A good amount of people believe a glass of red wine or beer might help with digestion. While it is true that sometimes the right liquor might take your food to the next level, does alcohol help digestion? In this article, we will explore the various effects of alcohol on your body, specifically on your stomach.
How does the digestive system work?
The digestive system is an organ system that breaks down food and turns it into energy. The digestive system starts with the mouth, and then the esophagus transfers the food to the stomach, where it mixes with acid and enzymes. Once the food has been broken down, it travels through the small intestine, absorbing water and nutrients into the bloodstream. The large intestine then extracts any leftover water from the undigested fiber before finally excreting waste by defecation.
On the other hand, digestive juices are produced by the digestive organs to help break down food. Enzymes are also secreted by the digestive organs to aid in the digestion of food.
Poor digestion, however, can be caused by several factors such as food intolerance, gut bacteria imbalance, lack of hydrochloric acid in the stomach or intestines, or a faulty gallbladder. As we explore below, alcohol might lead to some of these common disorders, with symptoms that include bloating, constipation, diarrhea, and abdominal pain.
Does alcohol help digestion?
Does alcohol help digest food? Even a very moderate amount of alcohol might inhibit the digestion of food and can even lead to digestive problems. Let’s take a look at some of the potential digestive issues that alcohol can cause.
1. Alcohol impacts the gut microbiome
Research has shown that alcohol impacts the gut microbiome, leading to an increase in harmful bacteria and the elimination of beneficial bacteria. This can lead to various problems, including gastrointestinal issues and immune system dysfunction. So if you're concerned about your digestive system, it's important to be aware of the impact that alcohol can have on the gut microbiome. While a glass or two of red wine might seem innocent, limiting your alcohol intake or avoiding alcohol altogether is an excellent way to help keep your gut healthy.
2. Alcohol impairs gastric emptying
Gastric emptying is when food and fluid leave the stomach and enter the small intestine. Gastric emptying is a vital part of the digestive process, allowing the body to absorb nutrients from food. When gastric emptying is impaired, it can lead to several problems, including indigestion, nausea, and vomiting.
Alcohol, however, has the devastating effect of impairing your gastric mobility, depending on the level of ethanol it contains. A study found that while moderate amounts of beer and wine might speed up the process, alcoholic beverages containing more than 15 percent ethanol can impair gastric emptying.
3. Alcohol leads to gastritis
Gastritis is a condition in which the stomach lining becomes damaged and irritated. A high amount of alcohol consumption will hurt your stomach, making it more susceptible to inflammation. Medical conditions may occur, including stomach pain, nausea, vomiting, and bleeding. Without proper treatment, gastritis can develop into more significant issues like ulcers and stomach cancer.

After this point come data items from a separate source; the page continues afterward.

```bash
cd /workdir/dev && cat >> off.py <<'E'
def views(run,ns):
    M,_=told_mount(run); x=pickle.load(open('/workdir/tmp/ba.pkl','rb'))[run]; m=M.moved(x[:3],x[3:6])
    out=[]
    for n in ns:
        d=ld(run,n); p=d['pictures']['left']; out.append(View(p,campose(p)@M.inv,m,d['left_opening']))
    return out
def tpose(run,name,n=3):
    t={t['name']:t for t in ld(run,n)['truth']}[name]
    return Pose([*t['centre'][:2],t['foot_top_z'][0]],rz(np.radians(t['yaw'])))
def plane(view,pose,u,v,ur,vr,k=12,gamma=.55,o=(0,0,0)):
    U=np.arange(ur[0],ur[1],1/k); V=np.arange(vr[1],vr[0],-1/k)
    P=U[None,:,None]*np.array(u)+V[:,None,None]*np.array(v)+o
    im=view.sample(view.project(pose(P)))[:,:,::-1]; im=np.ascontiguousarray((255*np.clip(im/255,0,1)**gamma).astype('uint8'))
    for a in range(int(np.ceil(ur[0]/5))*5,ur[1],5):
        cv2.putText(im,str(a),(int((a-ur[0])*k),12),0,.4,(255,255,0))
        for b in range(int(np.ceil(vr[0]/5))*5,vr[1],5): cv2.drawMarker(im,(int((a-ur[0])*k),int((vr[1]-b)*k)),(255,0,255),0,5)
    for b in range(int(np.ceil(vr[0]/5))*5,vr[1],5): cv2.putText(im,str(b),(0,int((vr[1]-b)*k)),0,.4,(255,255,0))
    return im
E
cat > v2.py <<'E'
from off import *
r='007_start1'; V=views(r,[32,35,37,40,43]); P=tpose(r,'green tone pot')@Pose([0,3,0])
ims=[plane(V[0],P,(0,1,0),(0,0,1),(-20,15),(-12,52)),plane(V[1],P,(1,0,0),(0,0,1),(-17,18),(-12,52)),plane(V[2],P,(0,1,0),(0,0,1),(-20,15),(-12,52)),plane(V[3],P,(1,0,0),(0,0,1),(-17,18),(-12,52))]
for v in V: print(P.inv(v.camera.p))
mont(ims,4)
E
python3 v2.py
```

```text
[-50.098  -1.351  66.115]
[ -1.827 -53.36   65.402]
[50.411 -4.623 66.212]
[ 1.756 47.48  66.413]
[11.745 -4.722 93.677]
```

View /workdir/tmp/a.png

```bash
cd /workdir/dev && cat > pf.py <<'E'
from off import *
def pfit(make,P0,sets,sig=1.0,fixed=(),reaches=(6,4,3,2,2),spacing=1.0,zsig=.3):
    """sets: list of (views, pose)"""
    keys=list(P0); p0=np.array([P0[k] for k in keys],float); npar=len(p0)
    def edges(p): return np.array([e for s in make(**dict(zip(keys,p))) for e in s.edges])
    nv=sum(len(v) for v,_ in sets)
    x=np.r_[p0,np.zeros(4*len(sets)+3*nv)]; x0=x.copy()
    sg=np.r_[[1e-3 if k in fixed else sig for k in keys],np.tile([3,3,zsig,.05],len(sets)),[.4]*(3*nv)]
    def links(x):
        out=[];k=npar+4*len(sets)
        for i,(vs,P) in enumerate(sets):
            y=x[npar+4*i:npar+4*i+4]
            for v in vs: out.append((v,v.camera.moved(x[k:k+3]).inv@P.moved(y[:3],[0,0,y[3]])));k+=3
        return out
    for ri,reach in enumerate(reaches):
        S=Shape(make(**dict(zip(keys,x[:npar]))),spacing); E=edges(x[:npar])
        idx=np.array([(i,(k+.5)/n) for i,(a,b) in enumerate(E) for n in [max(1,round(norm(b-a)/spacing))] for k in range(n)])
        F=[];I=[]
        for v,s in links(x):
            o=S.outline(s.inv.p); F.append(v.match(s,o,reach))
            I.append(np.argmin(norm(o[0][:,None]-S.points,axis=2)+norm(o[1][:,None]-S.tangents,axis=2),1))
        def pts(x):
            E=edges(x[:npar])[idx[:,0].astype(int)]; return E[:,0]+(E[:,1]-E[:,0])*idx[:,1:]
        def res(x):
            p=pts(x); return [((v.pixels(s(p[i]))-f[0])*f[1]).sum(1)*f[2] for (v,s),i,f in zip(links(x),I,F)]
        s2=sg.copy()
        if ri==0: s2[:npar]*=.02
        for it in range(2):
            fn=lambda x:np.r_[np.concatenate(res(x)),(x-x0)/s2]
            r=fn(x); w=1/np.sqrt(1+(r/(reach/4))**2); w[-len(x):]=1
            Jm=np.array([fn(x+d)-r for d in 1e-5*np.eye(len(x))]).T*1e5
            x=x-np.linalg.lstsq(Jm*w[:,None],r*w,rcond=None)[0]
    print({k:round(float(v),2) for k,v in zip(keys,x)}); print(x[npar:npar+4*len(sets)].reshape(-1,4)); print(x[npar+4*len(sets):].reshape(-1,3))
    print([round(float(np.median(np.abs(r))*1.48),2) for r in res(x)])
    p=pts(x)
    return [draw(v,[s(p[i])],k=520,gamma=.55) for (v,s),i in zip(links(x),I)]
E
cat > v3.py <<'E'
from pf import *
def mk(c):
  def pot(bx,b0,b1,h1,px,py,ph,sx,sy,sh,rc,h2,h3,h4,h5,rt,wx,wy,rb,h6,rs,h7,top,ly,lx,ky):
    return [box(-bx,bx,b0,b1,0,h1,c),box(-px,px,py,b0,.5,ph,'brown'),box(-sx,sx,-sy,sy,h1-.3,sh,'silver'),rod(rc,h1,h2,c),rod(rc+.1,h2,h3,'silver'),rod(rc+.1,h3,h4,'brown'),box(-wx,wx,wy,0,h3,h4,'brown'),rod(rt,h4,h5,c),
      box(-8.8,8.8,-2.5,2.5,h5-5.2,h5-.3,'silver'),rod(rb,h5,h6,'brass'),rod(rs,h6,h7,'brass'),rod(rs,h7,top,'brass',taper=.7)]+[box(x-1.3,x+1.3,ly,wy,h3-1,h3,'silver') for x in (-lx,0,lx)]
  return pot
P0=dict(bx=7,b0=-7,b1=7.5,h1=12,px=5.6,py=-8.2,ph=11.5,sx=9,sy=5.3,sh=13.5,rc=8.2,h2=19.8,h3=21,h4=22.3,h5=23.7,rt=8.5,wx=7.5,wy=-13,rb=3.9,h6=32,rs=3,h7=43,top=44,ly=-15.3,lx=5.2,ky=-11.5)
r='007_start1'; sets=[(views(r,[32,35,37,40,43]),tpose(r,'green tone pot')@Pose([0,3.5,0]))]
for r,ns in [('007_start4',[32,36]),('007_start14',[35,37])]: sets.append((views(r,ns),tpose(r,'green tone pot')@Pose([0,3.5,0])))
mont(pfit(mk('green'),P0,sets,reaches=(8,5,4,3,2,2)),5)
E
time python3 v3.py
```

4. Alcohol increases the levels of stomach acid
Stomach acid is a digestive juice produced in the stomach, containing three main ingredients. Hydrochloric acid lowers the stomach’s pH, which helps break down food and kill bacteria. Potassium and sodium chloride helps to regulate the amount of acid produced in the stomach.
Stomach acid is essential for digesting food and for preventing potential infection. This acidic environment helps to break down food, kill harmful bacteria, and provide the body with the nutrients it needs.
While stomach acid is essential, too much stomach acid can lead to heartburn, indigestion, and ulcers. The production of this acid is stimulated by alcohol consumption, increasing stomach acid levels.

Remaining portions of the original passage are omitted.